His chest is pressed against my back. I’m smelling chewing gum and sharp male sweat, and although I’m bouncing wildly, staring at a careening world through the terrifying space between the horse’s ears, his suede-fringed arm remains strong and steady, and I feel the anchoring motion of his hips in rhythm with the horse.
He won’t let you fall.

We come to a halt and I manage to slip off, completely dazed. Staring up at a man on a horse—rugged-looking, mid-thirties, five ten, 140 pounds, with stick-thin legs that jeans are made for and red leather cowboy boots you know he wears every day of his life—who has just saved your life can have that effect.

“Thank you, sir.” I offer my hand. “Darcy.”

“Sterling McCord.” He leans in the saddle to shake. “You okay?”

“Yes. Wow,” I say breathlessly. “That was quite a ride.”

“When are you people gonna get it? Messin’ with wild animals is not a hot idea.”

His rebuke is stern; more like a cop than a cowboy.

“I’m sorry. I guess you’re used to it.”

“I don’t like to see anyone get hurt.”

“I understand.”

“Hope your friend’s all right. You take care, now, Darcy,” he says, and canters toward some other pandemonium.

         

O
ver by the barn, the whirling lights of an ambulance illuminate a knot of paramedics around the SWAT team officer on the ground; a gurney waits, riderless.

Fifteen

Mike Donnato is waiting inside an interrogation room the size of an organic lentil. He wears a windbreaker with
FBI
across the back and greets me gruffly. The two grim sheriff’s deputies, who marched me over from the jail where we, the radicals, were held overnight, do not know I am undercover. The iron grip on my biceps makes that clear. Donnato instructs them to unlock the handcuffs, and we sit down and face each other across a small table as they pocket the keys and leave.
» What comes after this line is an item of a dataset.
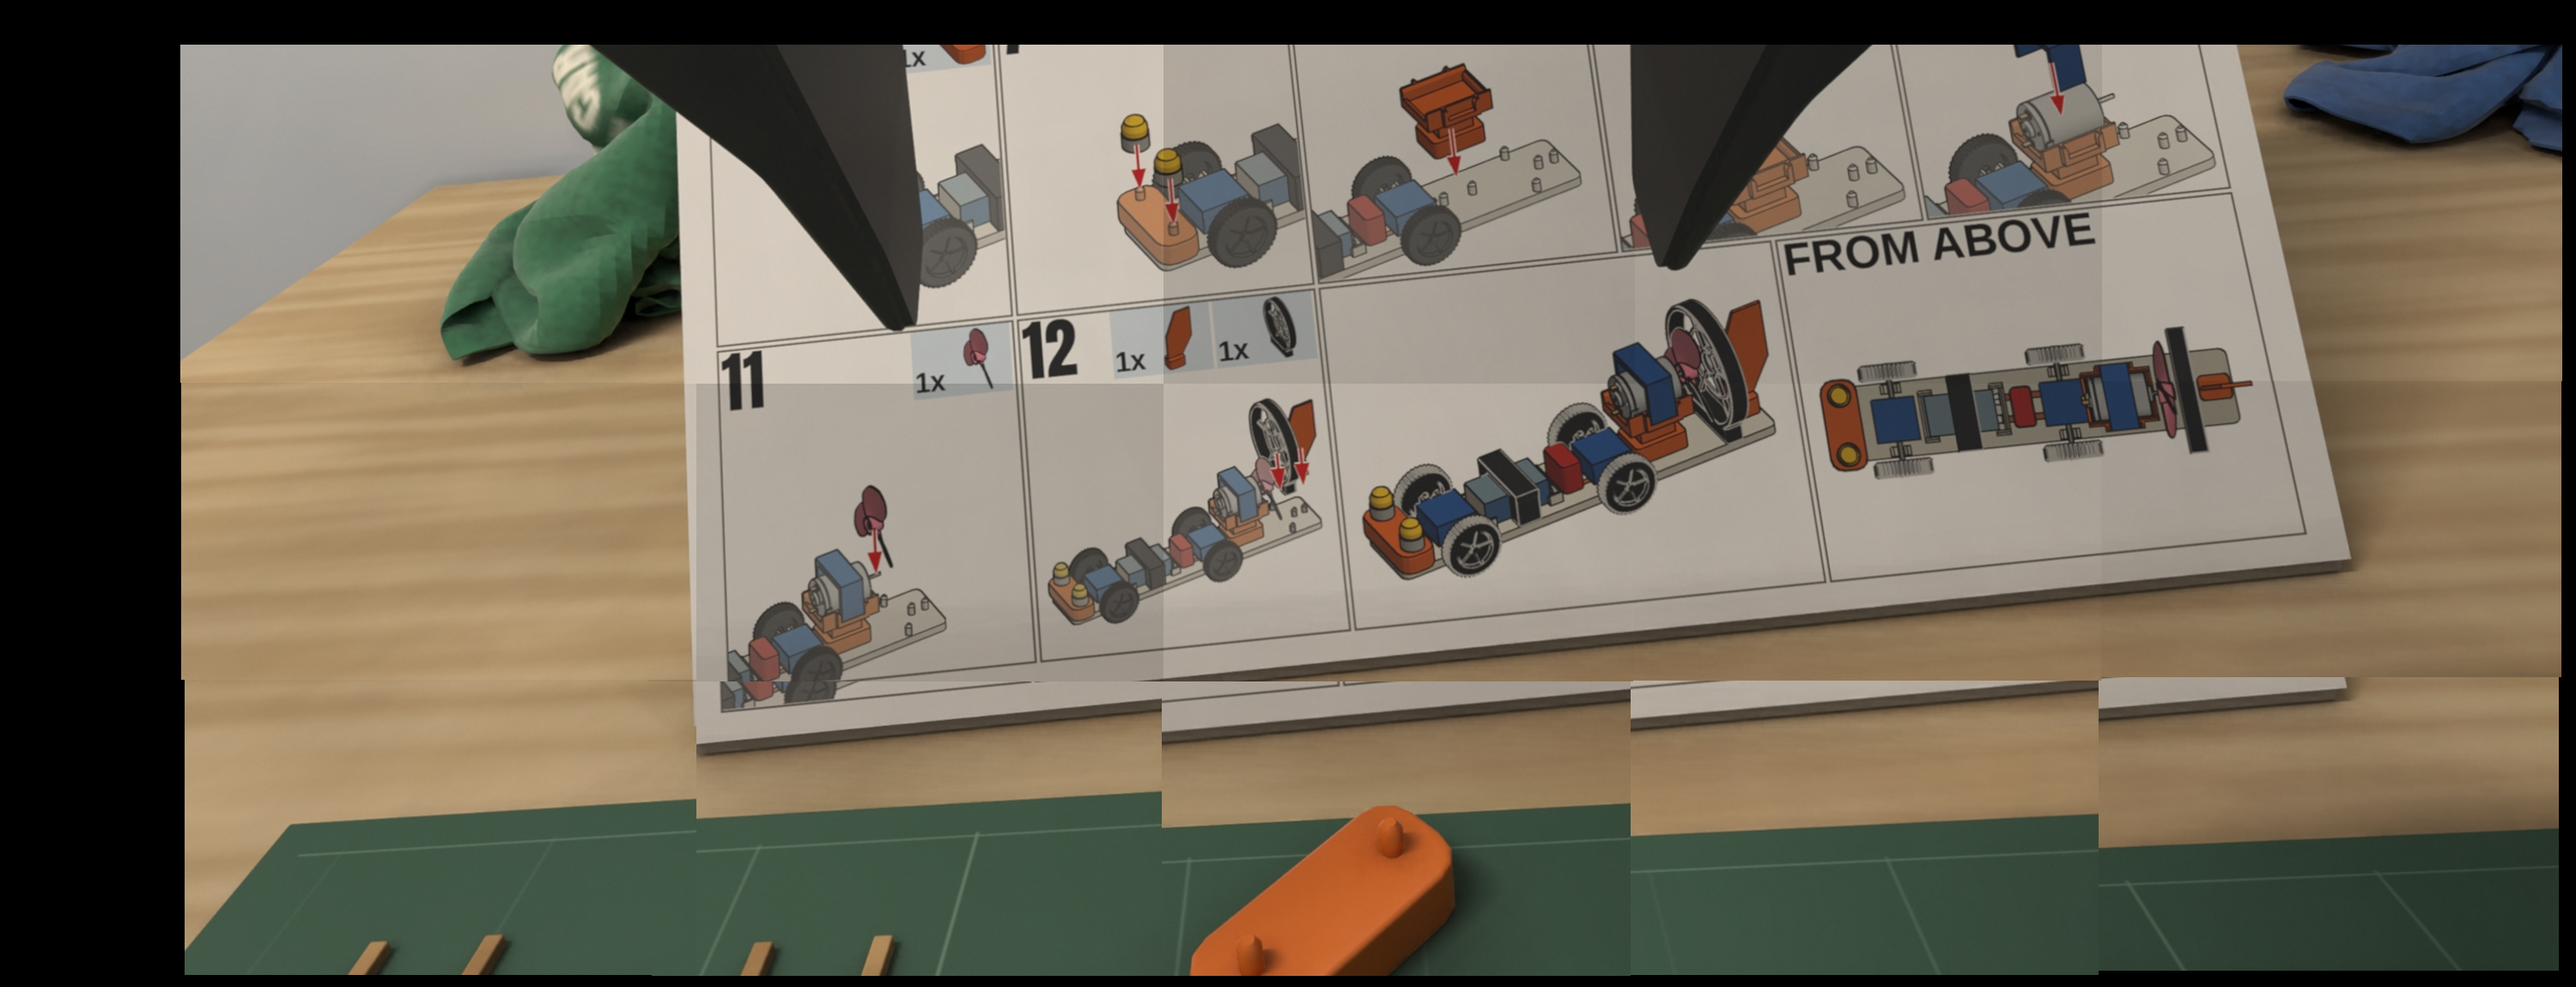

“We didn’t get breakfast,” I say right off. “And there are folks who need medical attention.”

Donnato just rubs his reddened eyes.

“These boondocks deputies are real redneck pigs. I saw them shove an old lady and withhold water when we repeatedly asked for some. It’s bullshit, Mike—”

“The officer who was shot last night died at the scene,” he says heavily. “His name was Todd Mackee, a sergeant on the Portland SWAT team. Single shot to the throat.”

“I’m so sorry.”

“Took his head right off.”

I wet my lips. “Must have been one monster bullet.”

Donnato nods. “Fifty-caliber. Not your average shooter.”

I resist the urge to say how relieved I was last night, in my panic at hearing the shot, to realize Donnato would be here at the command center and not with the tactical team at the barn.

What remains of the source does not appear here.